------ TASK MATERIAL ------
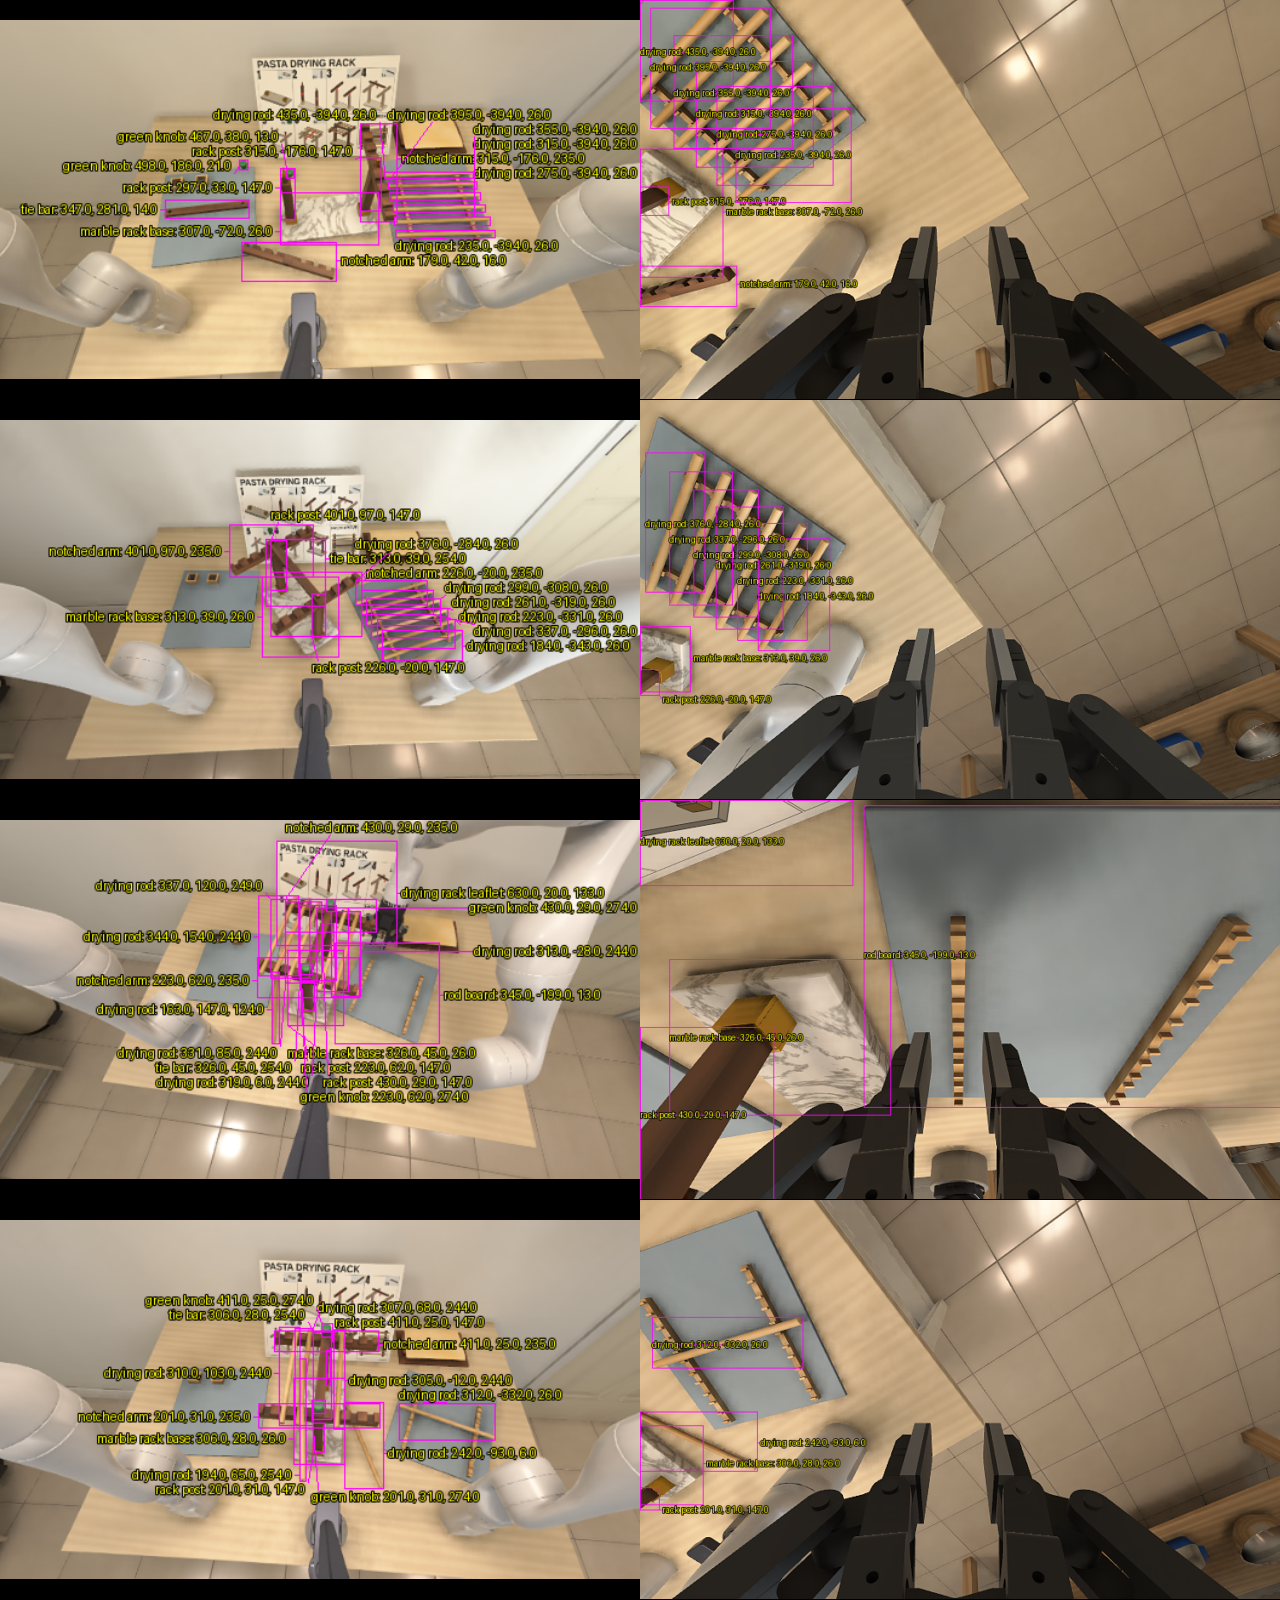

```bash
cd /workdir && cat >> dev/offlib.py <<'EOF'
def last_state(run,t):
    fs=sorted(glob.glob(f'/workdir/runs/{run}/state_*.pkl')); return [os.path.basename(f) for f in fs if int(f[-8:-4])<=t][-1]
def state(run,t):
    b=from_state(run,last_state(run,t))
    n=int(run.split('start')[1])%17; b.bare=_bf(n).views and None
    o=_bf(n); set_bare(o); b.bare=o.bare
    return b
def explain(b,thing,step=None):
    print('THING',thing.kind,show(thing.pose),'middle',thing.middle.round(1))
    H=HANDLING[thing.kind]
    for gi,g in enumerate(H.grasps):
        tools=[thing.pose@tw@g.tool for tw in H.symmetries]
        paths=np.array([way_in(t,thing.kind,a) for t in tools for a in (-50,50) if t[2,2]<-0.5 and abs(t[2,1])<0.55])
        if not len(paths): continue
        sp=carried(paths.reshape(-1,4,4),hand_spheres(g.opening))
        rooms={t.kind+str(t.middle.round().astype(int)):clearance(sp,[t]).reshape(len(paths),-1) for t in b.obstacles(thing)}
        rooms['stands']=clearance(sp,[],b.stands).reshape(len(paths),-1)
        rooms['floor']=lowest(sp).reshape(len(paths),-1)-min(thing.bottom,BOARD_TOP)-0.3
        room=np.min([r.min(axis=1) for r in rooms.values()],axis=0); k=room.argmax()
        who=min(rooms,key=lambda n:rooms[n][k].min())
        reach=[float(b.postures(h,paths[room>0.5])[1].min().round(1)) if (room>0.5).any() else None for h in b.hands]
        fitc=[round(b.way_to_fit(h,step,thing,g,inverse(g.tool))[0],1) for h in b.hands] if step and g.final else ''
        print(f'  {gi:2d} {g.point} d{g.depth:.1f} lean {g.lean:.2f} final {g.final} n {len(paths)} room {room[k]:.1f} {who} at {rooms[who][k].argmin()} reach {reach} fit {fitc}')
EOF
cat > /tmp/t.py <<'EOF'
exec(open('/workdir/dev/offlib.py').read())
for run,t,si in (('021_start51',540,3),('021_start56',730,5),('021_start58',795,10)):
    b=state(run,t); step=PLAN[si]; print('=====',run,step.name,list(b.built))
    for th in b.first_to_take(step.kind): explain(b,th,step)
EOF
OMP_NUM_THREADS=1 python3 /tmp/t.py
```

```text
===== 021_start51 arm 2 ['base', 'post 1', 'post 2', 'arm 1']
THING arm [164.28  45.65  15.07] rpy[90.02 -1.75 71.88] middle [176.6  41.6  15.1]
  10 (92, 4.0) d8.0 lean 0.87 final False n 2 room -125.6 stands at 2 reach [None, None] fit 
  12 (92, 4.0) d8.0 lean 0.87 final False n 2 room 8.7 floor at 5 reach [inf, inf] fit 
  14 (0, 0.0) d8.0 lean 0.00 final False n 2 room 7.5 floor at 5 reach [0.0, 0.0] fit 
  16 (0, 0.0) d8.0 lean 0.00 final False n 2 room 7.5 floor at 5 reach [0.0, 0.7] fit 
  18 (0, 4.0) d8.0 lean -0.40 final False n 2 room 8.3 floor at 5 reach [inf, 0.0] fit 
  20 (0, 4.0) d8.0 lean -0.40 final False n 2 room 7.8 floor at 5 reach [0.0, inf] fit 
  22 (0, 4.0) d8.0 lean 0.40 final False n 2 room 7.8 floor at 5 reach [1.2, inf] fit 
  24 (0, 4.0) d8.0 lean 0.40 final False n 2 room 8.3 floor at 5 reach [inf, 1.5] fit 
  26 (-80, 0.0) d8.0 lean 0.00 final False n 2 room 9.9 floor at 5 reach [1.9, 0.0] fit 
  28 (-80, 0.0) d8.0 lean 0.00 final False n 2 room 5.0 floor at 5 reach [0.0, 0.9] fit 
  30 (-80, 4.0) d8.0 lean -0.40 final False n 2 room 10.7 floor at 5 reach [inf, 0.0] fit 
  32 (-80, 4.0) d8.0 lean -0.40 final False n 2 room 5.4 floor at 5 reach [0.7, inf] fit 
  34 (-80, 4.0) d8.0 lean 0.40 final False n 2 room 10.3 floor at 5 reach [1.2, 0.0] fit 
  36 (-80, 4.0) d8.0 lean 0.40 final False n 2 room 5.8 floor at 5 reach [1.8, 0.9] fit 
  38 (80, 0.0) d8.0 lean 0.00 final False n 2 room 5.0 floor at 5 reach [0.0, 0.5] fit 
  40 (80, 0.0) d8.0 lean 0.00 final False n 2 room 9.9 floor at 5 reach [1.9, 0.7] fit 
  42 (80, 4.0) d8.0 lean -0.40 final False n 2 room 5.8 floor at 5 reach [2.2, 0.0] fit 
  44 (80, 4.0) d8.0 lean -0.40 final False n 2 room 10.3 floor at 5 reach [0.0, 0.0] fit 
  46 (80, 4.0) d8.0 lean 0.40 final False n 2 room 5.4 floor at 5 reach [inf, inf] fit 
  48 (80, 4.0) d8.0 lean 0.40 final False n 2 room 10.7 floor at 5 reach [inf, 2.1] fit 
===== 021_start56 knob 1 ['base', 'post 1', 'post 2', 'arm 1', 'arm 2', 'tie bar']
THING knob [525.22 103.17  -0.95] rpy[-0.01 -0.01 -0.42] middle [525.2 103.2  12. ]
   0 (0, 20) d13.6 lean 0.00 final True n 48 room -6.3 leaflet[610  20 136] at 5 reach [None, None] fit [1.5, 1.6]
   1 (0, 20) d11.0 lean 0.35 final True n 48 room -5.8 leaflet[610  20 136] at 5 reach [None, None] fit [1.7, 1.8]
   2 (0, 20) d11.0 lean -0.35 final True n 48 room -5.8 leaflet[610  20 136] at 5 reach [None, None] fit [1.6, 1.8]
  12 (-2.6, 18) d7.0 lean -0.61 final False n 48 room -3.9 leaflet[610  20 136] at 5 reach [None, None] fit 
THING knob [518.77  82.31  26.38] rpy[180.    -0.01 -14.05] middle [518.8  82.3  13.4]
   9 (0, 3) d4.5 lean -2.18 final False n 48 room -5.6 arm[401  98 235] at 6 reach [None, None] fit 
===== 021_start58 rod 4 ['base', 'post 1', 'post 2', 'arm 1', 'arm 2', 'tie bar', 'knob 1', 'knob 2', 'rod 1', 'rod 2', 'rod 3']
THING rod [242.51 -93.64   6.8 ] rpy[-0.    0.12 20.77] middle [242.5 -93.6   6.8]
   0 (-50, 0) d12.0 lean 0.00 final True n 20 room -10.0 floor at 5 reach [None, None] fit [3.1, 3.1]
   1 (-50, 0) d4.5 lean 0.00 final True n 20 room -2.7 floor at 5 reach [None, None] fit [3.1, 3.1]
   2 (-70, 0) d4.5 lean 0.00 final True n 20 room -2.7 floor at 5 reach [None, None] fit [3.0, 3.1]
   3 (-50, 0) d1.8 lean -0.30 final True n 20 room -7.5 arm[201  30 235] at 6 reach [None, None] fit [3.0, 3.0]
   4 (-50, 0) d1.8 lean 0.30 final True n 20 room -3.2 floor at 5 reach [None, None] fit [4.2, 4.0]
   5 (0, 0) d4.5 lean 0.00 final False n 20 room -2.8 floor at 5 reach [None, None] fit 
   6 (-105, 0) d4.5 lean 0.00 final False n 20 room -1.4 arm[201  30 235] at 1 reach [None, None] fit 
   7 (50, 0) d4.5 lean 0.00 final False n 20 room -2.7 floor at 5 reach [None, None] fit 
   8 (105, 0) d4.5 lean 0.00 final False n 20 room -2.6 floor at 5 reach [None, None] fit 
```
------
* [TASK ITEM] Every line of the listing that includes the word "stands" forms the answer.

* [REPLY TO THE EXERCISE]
        rooms['stands']=clearance(sp,[],b.stands).reshape(len(paths),-1)
  10 (92, 4.0) d8.0 lean 0.87 final False n 2 room -125.6 stands at 2 reach [None, None] fit 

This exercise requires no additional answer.